木だけではなく、石やガラスにもこの模様は存在している。
マイヌの体や俺の手のひらにも血管に沿って光の流れができている。
おそらく、森羅万象すべてのものが固有の模様を持っているのだ。
「これは魔力の通り道なんだと思う。俺の目には魔力の流れが見えるんだ」
この光の筋をある法則にのっとって繋げていくことで魔道具はできあがる。
原理はたぶん魔法陣と同じだ。
線と線を繋ぎ合わせることで魔法を成立させているのだ。
「光の筋が見えないと魔道具を作ることはできないんだね」
「そういうこと」
「やっぱりお兄ちゃんはすごいよ。特別なんだと思うなぁ」
「天職ってだけだ。

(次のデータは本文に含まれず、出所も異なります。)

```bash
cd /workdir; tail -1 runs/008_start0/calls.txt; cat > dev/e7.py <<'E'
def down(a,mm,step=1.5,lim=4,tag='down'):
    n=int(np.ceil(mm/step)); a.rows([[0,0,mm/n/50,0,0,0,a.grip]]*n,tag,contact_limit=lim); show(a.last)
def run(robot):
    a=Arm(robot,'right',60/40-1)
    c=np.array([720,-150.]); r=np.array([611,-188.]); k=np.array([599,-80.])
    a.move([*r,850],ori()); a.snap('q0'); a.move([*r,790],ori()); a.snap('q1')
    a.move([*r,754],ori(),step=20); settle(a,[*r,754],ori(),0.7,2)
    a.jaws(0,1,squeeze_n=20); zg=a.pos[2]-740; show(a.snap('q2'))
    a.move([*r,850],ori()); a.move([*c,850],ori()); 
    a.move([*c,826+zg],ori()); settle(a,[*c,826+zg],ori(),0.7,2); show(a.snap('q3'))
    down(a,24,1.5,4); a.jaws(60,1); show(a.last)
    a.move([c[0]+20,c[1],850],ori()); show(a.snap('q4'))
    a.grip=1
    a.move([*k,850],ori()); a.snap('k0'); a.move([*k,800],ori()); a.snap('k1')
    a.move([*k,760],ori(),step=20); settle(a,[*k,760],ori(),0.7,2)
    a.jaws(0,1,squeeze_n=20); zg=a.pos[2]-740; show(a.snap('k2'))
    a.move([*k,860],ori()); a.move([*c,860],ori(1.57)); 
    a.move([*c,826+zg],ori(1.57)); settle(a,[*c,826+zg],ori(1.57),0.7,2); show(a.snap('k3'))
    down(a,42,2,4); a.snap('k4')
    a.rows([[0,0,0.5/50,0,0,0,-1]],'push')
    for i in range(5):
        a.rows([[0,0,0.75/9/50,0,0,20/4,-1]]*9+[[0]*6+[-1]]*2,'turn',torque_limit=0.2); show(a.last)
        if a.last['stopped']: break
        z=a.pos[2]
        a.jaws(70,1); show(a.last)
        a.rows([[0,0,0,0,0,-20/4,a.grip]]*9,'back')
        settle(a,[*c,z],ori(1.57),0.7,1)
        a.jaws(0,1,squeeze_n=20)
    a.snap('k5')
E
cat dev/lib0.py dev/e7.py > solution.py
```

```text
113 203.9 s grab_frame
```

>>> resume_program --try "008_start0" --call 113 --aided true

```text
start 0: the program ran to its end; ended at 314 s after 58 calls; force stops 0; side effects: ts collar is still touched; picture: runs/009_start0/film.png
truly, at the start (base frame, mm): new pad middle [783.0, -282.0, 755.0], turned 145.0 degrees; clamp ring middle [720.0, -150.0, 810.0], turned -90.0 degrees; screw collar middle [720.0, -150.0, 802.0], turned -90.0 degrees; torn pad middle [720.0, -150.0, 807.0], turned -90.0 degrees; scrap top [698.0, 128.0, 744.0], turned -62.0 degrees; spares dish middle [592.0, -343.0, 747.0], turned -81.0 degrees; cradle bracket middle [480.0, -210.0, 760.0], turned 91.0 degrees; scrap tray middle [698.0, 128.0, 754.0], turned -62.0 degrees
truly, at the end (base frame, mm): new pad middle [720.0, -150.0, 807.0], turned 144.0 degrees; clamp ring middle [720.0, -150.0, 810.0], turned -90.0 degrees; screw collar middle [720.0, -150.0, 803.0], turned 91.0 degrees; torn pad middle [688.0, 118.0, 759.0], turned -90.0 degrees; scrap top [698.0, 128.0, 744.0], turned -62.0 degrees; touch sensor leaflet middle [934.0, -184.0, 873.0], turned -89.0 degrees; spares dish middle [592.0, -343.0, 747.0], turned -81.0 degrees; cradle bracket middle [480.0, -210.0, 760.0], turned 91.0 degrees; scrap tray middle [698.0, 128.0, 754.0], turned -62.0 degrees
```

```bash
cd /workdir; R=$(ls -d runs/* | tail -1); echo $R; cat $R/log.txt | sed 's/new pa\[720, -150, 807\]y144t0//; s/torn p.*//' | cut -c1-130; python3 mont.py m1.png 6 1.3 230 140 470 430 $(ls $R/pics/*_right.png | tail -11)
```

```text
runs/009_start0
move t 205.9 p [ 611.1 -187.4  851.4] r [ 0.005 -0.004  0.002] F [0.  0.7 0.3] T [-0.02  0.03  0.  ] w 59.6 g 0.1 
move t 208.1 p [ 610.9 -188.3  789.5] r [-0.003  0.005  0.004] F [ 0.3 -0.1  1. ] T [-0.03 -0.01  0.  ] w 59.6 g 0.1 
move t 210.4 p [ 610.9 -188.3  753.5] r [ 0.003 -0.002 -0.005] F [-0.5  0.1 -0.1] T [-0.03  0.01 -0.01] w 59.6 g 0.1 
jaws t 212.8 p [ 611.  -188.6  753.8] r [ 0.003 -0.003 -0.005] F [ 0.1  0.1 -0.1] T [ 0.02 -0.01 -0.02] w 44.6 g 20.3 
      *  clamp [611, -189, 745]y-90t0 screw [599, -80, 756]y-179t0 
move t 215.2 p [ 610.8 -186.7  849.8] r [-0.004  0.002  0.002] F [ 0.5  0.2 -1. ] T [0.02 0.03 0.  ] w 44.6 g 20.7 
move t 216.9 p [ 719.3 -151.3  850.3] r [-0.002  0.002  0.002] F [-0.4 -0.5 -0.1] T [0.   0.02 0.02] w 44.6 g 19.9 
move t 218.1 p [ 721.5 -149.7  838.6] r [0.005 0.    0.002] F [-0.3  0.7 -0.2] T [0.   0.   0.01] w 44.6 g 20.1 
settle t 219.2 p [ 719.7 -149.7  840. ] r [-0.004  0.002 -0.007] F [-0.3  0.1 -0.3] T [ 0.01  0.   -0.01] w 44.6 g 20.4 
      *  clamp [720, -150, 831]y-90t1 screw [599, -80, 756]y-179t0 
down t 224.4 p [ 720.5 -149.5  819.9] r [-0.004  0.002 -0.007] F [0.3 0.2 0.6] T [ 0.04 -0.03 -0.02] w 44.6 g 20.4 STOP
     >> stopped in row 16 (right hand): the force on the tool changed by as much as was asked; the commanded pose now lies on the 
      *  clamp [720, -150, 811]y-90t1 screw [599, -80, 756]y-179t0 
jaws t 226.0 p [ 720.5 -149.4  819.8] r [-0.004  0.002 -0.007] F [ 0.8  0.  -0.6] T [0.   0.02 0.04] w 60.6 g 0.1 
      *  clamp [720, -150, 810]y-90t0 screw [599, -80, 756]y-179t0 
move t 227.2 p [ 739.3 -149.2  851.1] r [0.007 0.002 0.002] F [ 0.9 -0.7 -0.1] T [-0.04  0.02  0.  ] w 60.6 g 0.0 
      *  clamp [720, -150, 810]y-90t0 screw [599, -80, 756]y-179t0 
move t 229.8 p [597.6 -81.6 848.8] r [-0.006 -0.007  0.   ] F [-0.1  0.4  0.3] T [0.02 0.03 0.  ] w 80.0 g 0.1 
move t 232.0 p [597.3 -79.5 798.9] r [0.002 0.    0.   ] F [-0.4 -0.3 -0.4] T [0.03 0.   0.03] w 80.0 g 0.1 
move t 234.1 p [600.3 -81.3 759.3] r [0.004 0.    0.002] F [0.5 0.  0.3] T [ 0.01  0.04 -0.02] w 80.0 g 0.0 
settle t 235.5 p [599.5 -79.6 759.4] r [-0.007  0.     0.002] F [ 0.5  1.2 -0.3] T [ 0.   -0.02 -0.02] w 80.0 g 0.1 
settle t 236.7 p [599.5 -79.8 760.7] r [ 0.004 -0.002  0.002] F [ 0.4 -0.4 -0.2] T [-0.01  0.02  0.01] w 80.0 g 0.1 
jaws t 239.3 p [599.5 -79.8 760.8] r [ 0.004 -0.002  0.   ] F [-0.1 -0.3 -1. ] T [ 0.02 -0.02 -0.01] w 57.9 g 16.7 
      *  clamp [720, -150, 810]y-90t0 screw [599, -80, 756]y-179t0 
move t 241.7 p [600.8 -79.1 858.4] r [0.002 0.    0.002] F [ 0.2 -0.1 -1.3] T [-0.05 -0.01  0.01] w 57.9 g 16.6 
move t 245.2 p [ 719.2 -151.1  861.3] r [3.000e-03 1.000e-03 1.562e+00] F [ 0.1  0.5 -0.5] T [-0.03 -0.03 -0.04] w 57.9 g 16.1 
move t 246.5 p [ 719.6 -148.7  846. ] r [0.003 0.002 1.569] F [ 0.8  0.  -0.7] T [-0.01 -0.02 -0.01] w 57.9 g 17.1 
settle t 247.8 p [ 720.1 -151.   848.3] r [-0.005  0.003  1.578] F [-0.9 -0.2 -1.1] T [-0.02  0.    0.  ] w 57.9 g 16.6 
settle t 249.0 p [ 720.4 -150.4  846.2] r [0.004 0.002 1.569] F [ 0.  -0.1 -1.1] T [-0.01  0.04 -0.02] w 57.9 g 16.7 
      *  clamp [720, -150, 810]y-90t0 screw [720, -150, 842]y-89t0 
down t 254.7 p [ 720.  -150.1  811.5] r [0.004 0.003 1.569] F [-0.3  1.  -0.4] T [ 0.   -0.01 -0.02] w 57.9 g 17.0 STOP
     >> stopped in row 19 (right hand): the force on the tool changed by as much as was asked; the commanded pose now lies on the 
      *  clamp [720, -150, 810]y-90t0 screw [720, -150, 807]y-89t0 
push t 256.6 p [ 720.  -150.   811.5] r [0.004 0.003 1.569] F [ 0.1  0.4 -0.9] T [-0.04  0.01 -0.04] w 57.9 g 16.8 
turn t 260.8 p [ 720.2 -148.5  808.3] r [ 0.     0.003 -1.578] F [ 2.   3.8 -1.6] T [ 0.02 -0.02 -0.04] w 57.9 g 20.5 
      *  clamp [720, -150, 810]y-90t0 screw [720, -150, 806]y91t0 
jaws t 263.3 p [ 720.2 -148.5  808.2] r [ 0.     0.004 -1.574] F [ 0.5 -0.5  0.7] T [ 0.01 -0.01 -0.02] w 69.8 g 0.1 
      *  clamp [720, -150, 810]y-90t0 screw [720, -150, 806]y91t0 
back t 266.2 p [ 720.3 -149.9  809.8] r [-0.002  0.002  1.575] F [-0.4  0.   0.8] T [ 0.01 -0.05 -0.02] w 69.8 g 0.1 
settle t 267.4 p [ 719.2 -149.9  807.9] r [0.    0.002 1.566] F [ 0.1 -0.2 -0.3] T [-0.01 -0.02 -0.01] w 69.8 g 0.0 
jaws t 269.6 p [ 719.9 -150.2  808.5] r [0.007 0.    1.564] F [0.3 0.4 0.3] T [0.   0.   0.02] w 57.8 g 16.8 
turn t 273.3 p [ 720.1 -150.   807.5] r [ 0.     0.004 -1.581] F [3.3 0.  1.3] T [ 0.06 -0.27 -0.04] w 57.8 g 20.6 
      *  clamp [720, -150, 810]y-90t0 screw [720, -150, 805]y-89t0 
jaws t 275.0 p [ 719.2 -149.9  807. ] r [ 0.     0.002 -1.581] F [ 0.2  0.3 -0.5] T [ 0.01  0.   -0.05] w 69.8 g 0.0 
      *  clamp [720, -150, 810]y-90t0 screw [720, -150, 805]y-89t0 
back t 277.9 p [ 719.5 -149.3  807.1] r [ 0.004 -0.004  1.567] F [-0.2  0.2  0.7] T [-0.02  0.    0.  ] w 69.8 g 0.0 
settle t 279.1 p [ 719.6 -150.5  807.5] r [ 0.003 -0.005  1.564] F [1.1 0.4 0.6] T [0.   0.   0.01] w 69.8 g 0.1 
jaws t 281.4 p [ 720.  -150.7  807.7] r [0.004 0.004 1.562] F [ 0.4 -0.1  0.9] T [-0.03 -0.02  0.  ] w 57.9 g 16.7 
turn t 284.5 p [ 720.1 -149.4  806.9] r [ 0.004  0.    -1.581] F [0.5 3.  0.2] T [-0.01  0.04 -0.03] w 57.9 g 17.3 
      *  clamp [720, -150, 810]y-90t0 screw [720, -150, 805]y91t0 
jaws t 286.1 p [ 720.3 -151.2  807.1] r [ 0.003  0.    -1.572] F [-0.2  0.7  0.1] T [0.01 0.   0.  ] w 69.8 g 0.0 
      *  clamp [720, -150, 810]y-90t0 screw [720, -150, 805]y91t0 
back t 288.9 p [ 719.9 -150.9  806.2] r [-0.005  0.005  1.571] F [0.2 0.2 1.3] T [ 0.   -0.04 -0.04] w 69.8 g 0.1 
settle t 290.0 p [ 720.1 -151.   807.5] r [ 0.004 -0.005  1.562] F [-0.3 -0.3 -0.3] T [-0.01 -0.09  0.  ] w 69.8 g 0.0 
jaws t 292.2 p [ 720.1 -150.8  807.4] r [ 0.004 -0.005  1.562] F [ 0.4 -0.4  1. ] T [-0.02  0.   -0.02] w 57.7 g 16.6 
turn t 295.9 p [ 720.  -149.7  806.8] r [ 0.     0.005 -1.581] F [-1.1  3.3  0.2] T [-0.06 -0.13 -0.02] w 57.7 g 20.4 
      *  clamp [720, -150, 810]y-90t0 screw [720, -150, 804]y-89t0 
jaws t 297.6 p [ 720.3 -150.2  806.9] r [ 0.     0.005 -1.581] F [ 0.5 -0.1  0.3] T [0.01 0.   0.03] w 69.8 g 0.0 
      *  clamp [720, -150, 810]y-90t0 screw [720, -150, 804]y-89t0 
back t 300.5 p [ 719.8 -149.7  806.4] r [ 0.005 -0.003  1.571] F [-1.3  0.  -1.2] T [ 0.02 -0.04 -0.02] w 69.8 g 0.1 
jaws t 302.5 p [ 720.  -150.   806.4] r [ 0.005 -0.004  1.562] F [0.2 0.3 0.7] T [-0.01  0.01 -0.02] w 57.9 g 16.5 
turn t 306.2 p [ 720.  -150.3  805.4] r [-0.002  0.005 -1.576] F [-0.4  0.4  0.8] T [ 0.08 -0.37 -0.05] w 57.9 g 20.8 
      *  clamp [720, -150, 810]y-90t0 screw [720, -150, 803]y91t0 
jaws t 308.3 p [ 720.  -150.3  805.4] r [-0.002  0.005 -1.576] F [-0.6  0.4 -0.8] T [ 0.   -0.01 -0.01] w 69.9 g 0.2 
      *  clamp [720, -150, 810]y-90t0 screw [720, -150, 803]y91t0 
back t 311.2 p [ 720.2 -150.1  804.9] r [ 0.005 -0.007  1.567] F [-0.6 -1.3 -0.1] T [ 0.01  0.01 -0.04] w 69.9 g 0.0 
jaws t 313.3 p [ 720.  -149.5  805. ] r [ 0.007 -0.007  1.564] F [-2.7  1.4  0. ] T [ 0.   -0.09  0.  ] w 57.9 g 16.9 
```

すごいわけじゃない」
「そうかなぁ?」
マイヌは木片をいじる俺を興味深そうに眺めている。
「思い出したよ。お前は昔もこうして俺の作業を見ていたな」
「何をやっているのか全然わからなかったけどね」
「そんなもの見て楽しいのか?」
「楽しくないよ? 私が見ていたのは魔道具じゃなくて、魔道具を作っているお兄ちゃんなの。お兄ちゃんが夢中で仕事しているのを見るのが好きだったの。かっこいいって思ったから」
「仕事する俺がかっこいい? お前はなんて邪悪な言葉を使うんだ……」
「え、なんかごめん」
作業に一段落がついたところでマイヌに忠告する。
「俺が魔道具を作れるってことは誰にも言っちゃダメだぞ? 大変なことになるからな。頭からピンクの煙とか出るからな。ケツも出すし」
「私、なんとなくお兄ちゃんが王都でどんな目に遭ったのか想像できる気がする。お兄ちゃんってたぶんお金が好きな人からするとおいしそうなケツに見えるんだろうなぁ」
「ケツとか言うな。まあでも、ケツってのは隠しておくものだ。見せびらかすものじゃない。内緒だからな?」
「うん。わかった」
ふんふんと頭を振るマイヌが可愛かったので顔をサンドイッチにすると、頬が熱したチーズのようにとろけ始めた。
指の間から溶け落ちそうだ。
「もう寝ろ」
「そうする。お兄ちゃんも早く寝るんだよ?」
言われるまでもない。
でも、明日から気兼ねなくゴロゴロするためにも今日はもう少しだけ作業を進めるとしよう。